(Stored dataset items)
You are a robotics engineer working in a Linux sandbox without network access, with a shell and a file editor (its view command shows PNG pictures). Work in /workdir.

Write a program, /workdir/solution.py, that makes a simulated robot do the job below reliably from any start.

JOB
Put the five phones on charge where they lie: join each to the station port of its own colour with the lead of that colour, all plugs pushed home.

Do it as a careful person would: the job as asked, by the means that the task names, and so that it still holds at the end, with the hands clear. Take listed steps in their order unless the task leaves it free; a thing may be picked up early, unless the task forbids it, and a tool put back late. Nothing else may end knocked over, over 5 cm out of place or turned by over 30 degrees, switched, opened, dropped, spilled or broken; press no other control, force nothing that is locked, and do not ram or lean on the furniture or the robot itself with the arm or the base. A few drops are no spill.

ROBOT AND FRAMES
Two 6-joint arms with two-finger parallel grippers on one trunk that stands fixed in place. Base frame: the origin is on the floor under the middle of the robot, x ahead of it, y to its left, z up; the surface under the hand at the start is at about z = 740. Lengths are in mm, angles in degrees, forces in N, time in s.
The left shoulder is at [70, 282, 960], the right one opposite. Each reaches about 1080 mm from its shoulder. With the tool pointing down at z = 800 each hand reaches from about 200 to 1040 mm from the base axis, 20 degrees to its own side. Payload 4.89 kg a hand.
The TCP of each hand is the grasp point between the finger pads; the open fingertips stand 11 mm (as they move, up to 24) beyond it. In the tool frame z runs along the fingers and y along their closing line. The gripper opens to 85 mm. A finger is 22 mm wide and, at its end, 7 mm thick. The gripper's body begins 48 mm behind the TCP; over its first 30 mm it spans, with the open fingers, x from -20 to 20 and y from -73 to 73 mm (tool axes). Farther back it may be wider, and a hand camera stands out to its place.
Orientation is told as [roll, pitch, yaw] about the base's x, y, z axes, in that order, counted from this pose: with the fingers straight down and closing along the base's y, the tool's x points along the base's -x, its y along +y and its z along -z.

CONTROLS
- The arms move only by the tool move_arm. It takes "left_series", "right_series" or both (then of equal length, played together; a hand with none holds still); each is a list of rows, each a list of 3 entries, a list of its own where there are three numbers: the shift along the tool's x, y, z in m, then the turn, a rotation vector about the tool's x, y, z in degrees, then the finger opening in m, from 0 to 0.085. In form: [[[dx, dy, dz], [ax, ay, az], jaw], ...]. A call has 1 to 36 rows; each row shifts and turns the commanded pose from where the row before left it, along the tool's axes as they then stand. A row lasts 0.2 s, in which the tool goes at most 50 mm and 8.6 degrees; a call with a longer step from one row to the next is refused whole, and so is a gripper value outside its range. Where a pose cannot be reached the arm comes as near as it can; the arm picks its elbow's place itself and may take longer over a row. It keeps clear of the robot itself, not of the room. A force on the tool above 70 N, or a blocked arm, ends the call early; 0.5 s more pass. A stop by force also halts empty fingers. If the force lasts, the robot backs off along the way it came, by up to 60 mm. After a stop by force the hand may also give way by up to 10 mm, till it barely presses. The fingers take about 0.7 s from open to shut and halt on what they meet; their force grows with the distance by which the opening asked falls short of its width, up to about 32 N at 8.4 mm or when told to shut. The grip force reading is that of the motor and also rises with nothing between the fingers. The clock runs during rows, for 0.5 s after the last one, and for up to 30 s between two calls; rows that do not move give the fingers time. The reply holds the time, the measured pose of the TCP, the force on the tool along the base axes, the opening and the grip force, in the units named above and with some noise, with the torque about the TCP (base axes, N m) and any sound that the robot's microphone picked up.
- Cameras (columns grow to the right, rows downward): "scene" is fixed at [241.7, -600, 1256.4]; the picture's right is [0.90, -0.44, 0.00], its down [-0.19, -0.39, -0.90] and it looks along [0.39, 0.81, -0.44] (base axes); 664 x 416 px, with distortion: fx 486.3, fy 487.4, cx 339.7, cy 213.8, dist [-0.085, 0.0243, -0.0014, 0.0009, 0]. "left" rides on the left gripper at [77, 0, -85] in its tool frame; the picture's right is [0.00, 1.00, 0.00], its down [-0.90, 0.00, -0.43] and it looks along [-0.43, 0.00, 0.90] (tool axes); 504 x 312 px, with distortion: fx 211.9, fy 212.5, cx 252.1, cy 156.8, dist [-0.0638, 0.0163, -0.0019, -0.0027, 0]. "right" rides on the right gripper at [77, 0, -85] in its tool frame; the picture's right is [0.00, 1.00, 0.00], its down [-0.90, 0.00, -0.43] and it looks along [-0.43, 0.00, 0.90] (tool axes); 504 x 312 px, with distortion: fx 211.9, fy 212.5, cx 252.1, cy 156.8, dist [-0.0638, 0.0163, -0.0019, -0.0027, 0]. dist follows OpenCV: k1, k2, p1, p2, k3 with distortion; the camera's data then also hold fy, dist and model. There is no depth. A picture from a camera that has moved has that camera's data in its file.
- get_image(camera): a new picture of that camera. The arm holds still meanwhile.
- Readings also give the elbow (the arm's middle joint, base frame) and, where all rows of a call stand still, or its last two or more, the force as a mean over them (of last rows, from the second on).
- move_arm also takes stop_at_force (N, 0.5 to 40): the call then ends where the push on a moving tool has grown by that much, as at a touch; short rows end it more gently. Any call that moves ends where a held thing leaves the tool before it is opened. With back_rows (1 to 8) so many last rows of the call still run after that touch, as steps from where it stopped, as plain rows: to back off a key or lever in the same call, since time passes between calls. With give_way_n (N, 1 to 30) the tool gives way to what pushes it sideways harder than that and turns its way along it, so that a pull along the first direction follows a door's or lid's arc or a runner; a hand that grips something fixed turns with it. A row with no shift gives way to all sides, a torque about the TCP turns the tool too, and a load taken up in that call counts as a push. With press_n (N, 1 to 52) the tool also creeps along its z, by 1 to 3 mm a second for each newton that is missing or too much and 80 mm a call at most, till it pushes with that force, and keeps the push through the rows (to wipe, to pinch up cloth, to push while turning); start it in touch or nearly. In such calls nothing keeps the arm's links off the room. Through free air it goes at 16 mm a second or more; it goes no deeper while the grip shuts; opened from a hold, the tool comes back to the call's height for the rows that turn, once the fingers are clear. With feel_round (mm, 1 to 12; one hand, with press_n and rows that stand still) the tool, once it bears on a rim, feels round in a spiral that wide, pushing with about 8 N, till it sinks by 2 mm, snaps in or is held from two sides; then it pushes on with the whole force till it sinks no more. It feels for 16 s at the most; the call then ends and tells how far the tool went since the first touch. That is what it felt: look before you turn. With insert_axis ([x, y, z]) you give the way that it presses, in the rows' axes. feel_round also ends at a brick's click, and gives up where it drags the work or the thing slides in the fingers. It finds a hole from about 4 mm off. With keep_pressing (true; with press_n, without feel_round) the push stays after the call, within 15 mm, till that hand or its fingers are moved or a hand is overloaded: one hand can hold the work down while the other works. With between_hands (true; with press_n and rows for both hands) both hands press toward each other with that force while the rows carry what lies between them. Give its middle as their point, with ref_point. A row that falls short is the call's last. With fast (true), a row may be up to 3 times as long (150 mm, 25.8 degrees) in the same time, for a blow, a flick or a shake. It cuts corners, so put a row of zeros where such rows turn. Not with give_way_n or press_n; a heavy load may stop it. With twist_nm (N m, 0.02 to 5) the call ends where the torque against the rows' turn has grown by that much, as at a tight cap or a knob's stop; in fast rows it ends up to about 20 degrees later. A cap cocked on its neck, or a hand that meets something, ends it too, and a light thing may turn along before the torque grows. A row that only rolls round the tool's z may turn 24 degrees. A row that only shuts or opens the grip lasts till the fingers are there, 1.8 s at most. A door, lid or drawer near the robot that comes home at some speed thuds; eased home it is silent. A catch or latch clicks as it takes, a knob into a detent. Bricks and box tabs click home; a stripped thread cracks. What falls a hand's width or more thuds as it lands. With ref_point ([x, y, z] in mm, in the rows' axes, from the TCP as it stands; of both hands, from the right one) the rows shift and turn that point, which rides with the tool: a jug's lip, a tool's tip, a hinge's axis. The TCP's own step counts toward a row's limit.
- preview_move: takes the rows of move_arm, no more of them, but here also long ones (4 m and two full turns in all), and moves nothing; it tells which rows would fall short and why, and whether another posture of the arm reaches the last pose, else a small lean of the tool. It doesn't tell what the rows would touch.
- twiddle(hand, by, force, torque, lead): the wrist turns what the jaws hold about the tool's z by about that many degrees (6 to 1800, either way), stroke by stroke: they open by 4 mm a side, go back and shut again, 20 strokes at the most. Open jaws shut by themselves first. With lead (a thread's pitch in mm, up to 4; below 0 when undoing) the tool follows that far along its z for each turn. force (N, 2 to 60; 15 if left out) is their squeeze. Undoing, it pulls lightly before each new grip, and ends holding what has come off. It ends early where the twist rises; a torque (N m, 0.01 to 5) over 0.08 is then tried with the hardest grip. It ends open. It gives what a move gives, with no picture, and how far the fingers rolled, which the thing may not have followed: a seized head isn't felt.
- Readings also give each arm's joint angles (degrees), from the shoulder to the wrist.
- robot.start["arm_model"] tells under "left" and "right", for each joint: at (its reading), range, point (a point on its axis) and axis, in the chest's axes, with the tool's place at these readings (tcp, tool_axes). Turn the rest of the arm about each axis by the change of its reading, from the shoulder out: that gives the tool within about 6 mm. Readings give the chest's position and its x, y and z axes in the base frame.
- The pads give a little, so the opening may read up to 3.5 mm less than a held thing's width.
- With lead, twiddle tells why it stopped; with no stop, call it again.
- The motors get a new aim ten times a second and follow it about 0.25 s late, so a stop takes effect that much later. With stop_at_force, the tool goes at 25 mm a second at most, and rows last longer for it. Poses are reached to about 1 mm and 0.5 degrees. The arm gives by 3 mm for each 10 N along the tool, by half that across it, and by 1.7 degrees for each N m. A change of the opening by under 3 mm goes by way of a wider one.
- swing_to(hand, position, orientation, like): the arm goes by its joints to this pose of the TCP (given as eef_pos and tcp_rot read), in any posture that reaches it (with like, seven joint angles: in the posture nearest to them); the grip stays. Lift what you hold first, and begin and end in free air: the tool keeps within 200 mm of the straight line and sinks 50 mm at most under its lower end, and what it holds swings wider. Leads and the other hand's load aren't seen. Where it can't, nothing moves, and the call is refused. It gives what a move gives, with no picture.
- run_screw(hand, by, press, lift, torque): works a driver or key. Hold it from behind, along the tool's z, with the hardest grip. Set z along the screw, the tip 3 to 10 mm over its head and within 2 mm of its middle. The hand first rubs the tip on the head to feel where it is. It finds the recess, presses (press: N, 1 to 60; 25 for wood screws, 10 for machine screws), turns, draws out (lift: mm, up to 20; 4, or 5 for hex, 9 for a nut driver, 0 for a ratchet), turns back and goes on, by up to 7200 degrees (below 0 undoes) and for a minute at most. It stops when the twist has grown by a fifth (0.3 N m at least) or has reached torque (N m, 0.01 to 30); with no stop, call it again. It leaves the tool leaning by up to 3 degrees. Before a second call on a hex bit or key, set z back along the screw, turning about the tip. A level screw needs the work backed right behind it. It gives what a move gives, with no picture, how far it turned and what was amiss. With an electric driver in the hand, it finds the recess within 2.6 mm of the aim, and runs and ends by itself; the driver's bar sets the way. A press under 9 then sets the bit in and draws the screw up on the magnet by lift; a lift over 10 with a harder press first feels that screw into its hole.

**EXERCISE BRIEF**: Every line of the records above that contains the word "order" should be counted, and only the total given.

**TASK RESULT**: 2